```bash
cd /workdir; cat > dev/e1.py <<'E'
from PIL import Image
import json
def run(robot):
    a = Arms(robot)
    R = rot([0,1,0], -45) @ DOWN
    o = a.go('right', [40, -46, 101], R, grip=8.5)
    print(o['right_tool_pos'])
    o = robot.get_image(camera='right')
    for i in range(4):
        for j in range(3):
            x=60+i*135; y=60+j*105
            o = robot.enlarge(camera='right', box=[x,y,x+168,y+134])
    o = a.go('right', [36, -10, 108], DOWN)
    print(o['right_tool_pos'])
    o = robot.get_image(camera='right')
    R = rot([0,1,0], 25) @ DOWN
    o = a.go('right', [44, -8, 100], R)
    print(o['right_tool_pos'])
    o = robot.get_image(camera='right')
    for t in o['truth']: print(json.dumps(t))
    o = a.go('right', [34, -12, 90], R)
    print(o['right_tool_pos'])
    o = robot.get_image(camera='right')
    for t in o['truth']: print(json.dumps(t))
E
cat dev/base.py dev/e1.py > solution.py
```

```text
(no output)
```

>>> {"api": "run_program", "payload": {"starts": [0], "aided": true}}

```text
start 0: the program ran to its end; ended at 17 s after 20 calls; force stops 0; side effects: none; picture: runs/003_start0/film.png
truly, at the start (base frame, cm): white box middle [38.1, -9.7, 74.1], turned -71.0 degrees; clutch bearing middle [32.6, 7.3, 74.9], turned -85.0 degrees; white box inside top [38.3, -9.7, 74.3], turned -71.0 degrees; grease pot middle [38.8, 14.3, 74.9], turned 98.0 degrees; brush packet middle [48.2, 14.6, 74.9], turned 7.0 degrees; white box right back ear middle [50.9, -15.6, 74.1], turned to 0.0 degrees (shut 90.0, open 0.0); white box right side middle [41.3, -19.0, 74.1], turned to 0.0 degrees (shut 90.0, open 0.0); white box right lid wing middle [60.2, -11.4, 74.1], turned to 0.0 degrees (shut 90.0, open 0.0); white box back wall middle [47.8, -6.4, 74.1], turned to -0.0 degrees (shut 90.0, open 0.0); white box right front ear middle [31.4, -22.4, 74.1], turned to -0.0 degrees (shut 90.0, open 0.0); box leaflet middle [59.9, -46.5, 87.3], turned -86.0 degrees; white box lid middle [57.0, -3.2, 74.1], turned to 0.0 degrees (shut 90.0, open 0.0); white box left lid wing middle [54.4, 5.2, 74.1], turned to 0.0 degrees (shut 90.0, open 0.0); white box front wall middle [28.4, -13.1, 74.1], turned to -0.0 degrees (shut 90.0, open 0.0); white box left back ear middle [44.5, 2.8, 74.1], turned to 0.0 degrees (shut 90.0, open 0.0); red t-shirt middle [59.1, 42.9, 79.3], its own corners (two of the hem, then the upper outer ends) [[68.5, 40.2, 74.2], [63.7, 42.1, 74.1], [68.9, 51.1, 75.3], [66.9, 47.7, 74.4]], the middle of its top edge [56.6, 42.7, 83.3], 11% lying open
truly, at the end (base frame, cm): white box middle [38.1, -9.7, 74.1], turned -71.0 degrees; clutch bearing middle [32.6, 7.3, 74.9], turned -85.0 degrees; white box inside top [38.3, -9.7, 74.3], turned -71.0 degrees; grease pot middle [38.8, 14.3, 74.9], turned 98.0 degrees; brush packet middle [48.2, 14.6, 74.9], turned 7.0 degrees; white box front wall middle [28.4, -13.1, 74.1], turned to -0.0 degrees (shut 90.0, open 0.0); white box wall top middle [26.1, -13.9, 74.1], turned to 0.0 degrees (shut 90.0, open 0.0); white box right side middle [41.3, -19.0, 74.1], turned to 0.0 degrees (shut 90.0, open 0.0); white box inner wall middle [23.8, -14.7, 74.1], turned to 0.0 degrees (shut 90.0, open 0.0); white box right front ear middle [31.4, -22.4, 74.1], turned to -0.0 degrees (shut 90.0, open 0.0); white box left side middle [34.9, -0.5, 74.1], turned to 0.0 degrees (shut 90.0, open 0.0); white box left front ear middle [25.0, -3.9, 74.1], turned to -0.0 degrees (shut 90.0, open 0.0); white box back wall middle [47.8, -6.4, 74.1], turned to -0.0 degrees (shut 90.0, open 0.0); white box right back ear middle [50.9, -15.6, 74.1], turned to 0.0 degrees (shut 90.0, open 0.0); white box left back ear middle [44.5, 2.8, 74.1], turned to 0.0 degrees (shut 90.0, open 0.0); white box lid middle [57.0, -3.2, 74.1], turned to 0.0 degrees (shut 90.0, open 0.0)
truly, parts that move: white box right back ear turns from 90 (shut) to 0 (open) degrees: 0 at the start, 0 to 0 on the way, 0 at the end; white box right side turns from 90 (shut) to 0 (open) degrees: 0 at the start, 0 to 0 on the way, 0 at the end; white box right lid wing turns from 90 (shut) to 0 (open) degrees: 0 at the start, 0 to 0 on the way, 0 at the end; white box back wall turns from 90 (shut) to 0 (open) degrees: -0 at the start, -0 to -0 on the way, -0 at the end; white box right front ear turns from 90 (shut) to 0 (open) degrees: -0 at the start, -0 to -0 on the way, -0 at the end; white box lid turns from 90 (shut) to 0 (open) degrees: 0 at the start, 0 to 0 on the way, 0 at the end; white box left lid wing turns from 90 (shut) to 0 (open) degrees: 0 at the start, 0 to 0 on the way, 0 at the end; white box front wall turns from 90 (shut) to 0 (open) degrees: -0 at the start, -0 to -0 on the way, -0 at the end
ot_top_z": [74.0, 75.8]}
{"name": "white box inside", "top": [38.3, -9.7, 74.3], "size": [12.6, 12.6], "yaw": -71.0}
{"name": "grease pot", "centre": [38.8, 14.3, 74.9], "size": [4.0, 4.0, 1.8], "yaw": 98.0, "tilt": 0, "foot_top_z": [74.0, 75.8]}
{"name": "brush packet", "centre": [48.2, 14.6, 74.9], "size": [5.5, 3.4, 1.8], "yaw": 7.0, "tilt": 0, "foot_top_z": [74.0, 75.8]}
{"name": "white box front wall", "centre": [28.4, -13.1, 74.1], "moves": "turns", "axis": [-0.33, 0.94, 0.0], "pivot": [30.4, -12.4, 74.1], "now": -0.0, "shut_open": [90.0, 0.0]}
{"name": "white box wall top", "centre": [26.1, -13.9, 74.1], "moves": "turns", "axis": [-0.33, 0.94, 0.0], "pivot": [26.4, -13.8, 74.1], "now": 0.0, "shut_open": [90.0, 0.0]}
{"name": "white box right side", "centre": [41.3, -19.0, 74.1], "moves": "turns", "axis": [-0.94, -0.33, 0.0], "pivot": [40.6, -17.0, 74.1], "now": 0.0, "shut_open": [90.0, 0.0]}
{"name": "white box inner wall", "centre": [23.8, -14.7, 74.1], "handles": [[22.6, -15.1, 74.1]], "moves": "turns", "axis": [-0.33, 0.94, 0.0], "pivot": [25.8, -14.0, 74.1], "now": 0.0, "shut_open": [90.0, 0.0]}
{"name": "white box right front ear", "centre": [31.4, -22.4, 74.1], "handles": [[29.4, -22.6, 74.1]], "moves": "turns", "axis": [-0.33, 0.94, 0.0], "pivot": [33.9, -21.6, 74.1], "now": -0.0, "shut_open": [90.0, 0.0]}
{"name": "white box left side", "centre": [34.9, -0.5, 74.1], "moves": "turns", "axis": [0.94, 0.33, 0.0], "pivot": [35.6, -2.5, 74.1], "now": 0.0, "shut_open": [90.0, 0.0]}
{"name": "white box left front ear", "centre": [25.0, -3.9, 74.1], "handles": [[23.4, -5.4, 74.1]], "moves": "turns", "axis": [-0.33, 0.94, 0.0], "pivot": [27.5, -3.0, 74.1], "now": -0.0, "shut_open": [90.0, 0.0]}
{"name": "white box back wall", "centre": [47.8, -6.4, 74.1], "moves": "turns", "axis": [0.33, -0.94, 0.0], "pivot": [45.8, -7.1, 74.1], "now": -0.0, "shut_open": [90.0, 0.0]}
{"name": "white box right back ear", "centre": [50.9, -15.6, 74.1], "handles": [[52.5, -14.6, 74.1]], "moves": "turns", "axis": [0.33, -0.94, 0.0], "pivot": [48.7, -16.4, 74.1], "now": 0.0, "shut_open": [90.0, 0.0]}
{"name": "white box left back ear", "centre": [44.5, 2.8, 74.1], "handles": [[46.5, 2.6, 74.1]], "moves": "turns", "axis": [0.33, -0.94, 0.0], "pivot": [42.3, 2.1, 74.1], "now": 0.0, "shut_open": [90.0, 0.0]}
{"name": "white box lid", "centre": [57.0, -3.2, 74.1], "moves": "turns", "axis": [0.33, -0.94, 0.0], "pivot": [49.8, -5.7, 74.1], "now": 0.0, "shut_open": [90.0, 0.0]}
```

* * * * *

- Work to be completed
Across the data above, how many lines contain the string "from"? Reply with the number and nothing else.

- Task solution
2